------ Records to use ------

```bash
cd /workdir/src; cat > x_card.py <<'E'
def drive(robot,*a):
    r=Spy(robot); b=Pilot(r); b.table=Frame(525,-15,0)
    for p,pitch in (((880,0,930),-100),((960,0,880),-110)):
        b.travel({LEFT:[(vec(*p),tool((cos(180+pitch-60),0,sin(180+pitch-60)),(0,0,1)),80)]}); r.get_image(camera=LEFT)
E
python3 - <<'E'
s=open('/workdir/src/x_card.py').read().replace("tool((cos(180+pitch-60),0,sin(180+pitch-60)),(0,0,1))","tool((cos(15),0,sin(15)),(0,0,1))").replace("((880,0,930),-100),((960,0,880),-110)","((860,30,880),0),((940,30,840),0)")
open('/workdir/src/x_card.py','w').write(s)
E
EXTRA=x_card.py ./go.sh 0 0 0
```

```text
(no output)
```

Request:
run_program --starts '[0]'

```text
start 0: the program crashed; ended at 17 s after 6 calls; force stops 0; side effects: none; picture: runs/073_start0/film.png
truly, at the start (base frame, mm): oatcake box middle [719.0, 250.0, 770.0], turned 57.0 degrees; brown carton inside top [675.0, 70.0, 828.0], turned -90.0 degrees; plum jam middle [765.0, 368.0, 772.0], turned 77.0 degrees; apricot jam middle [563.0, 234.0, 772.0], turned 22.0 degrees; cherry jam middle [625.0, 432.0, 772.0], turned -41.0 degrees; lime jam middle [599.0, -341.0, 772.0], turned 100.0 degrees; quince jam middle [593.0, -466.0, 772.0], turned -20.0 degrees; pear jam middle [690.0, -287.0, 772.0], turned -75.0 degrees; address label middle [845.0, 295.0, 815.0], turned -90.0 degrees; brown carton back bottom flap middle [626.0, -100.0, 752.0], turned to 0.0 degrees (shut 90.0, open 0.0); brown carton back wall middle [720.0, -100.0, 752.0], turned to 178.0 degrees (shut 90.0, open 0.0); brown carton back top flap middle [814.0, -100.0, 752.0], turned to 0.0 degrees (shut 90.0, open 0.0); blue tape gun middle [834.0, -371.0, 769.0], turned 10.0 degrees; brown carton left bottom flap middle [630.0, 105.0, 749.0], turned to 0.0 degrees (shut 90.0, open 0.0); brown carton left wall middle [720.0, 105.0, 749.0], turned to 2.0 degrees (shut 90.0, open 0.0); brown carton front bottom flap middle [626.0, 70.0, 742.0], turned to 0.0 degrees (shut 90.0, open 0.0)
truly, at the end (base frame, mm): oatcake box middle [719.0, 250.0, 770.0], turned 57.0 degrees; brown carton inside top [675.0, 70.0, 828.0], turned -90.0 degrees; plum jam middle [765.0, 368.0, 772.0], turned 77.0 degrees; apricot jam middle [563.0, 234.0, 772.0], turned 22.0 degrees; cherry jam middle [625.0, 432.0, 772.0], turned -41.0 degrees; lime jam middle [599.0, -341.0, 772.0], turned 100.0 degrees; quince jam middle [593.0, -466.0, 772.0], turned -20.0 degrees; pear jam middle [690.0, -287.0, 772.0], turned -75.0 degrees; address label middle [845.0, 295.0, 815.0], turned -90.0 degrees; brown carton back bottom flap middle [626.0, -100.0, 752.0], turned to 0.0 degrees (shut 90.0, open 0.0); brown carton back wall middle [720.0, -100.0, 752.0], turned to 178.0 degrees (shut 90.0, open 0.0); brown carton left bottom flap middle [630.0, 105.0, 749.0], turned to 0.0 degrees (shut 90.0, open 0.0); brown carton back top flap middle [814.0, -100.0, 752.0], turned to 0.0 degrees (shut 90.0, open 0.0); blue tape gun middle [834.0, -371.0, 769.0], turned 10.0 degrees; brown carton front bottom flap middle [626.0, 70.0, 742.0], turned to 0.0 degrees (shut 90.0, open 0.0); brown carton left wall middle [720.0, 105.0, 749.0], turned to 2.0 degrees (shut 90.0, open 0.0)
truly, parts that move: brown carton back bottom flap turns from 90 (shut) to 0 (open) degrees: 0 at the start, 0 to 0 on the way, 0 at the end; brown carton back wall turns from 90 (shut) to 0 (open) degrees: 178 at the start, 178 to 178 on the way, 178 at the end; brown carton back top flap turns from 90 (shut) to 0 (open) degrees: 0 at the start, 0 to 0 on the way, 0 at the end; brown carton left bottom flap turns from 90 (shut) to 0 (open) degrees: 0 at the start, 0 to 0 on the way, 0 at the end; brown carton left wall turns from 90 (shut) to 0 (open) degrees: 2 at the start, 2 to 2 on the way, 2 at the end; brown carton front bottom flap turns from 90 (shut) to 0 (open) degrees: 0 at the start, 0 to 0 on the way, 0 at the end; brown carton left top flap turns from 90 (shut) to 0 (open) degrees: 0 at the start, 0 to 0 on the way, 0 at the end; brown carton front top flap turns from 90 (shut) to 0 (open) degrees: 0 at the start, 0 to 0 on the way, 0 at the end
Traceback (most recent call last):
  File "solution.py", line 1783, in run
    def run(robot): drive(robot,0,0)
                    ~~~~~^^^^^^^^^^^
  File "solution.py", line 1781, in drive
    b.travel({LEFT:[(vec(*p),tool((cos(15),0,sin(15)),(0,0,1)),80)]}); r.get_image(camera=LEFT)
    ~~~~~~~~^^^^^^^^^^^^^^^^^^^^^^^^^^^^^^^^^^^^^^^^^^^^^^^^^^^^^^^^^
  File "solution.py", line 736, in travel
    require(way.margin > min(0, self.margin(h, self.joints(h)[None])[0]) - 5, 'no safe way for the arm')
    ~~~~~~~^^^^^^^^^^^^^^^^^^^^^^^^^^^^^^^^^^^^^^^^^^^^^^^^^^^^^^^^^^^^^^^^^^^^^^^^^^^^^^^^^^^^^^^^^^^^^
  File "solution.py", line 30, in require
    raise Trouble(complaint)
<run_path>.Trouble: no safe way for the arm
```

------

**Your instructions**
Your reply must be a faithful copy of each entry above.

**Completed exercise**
```bash
cd /workdir/src; cat > x_card.py <<'E'
def drive(robot,*a):
    r=Spy(robot); b=Pilot(r); b.table=Frame(525,-15,0)
    for p,pitch in (((880,0,930),-100),((960,0,880),-110)):
        b.travel({LEFT:[(vec(*p),tool((cos(180+pitch-60),0,sin(180+pitch-60)),(0,0,1)),80)]}); r.get_image(camera=LEFT)
E
python3 - <<'E'
s=open('/workdir/src/x_card.py').read().replace("tool((cos(180+pitch-60),0,sin(180+pitch-60)),(0,0,1))","tool((cos(15),0,sin(15)),(0,0,1))").replace("((880,0,930),-100),((960,0,880),-110)","((860,30,880),0),((940,30,840),0)")
open('/workdir/src/x_card.py','w').write(s)
E
EXTRA=x_card.py ./go.sh 0 0 0
```

```text
(no output)
```

Request:
run_program --starts '[0]'

```text
start 0: the program crashed; ended at 17 s after 6 calls; force stops 0; side effects: none; picture: runs/073_start0/film.png
truly, at the start (base frame, mm): oatcake box middle [719.0, 250.0, 770.0], turned 57.0 degrees; brown carton inside top [675.0, 70.0, 828.0], turned -90.0 degrees; plum jam middle [765.0, 368.0, 772.0], turned 77.0 degrees; apricot jam middle [563.0, 234.0, 772.0], turned 22.0 degrees; cherry jam middle [625.0, 432.0, 772.0], turned -41.0 degrees; lime jam middle [599.0, -341.0, 772.0], turned 100.0 degrees; quince jam middle [593.0, -466.0, 772.0], turned -20.0 degrees; pear jam middle [690.0, -287.0, 772.0], turned -75.0 degrees; address label middle [845.0, 295.0, 815.0], turned -90.0 degrees; brown carton back bottom flap middle [626.0, -100.0, 752.0], turned to 0.0 degrees (shut 90.0, open 0.0); brown carton back wall middle [720.0, -100.0, 752.0], turned to 178.0 degrees (shut 90.0, open 0.0); brown carton back top flap middle [814.0, -100.0, 752.0], turned to 0.0 degrees (shut 90.0, open 0.0); blue tape gun middle [834.0, -371.0, 769.0], turned 10.0 degrees; brown carton left bottom flap middle [630.0, 105.0, 749.0], turned to 0.0 degrees (shut 90.0, open 0.0); brown carton left wall middle [720.0, 105.0, 749.0], turned to 2.0 degrees (shut 90.0, open 0.0); brown carton front bottom flap middle [626.0, 70.0, 742.0], turned to 0.0 degrees (shut 90.0, open 0.0)
truly, at the end (base frame, mm): oatcake box middle [719.0, 250.0, 770.0], turned 57.0 degrees; brown carton inside top [675.0, 70.0, 828.0], turned -90.0 degrees; plum jam middle [765.0, 368.0, 772.0], turned 77.0 degrees; apricot jam middle [563.0, 234.0, 772.0], turned 22.0 degrees; cherry jam middle [625.0, 432.0, 772.0], turned -41.0 degrees; lime jam middle [599.0, -341.0, 772.0], turned 100.0 degrees; quince jam middle [593.0, -466.0, 772.0], turned -20.0 degrees; pear jam middle [690.0, -287.0, 772.0], turned -75.0 degrees; address label middle [845.0, 295.0, 815.0], turned -90.0 degrees; brown carton back bottom flap middle [626.0, -100.0, 752.0], turned to 0.0 degrees (shut 90.0, open 0.0); brown carton back wall middle [720.0, -100.0, 752.0], turned to 178.0 degrees (shut 90.0, open 0.0); brown carton left bottom flap middle [630.0, 105.0, 749.0], turned to 0.0 degrees (shut 90.0, open 0.0); brown carton back top flap middle [814.0, -100.0, 752.0], turned to 0.0 degrees (shut 90.0, open 0.0); blue tape gun middle [834.0, -371.0, 769.0], turned 10.0 degrees; brown carton front bottom flap middle [626.0, 70.0, 742.0], turned to 0.0 degrees (shut 90.0, open 0.0); brown carton left wall middle [720.0, 105.0, 749.0], turned to 2.0 degrees (shut 90.0, open 0.0)
truly, parts that move: brown carton back bottom flap turns from 90 (shut) to 0 (open) degrees: 0 at the start, 0 to 0 on the way, 0 at the end; brown carton back wall turns from 90 (shut) to 0 (open) degrees: 178 at the start, 178 to 178 on the way, 178 at the end; brown carton back top flap turns from 90 (shut) to 0 (open) degrees: 0 at the start, 0 to 0 on the way, 0 at the end; brown carton left bottom flap turns from 90 (shut) to 0 (open) degrees: 0 at the start, 0 to 0 on the way, 0 at the end; brown carton left wall turns from 90 (shut) to 0 (open) degrees: 2 at the start, 2 to 2 on the way, 2 at the end; brown carton front bottom flap turns from 90 (shut) to 0 (open) degrees: 0 at the start, 0 to 0 on the way, 0 at the end; brown carton left top flap turns from 90 (shut) to 0 (open) degrees: 0 at the start, 0 to 0 on the way, 0 at the end; brown carton front top flap turns from 90 (shut) to 0 (open) degrees: 0 at the start, 0 to 0 on the way, 0 at the end
Traceback (most recent call last):
  File "solution.py", line 1783, in run
    def run(robot): drive(robot,0,0)
                    ~~~~~^^^^^^^^^^^
  File "solution.py", line 1781, in drive
    b.travel({LEFT:[(vec(*p),tool((cos(15),0,sin(15)),(0,0,1)),80)]}); r.get_image(camera=LEFT)
    ~~~~~~~~^^^^^^^^^^^^^^^^^^^^^^^^^^^^^^^^^^^^^^^^^^^^^^^^^^^^^^^^^
  File "solution.py", line 736, in travel
    require(way.margin > min(0, self.margin(h, self.joints(h)[None])[0]) - 5, 'no safe way for the arm')
    ~~~~~~~^^^^^^^^^^^^^^^^^^^^^^^^^^^^^^^^^^^^^^^^^^^^^^^^^^^^^^^^^^^^^^^^^^^^^^^^^^^^^^^^^^^^^^^^^^^^^
  File "solution.py", line 30, in require
    raise Trouble(complaint)
<run_path>.Trouble: no safe way for the arm
```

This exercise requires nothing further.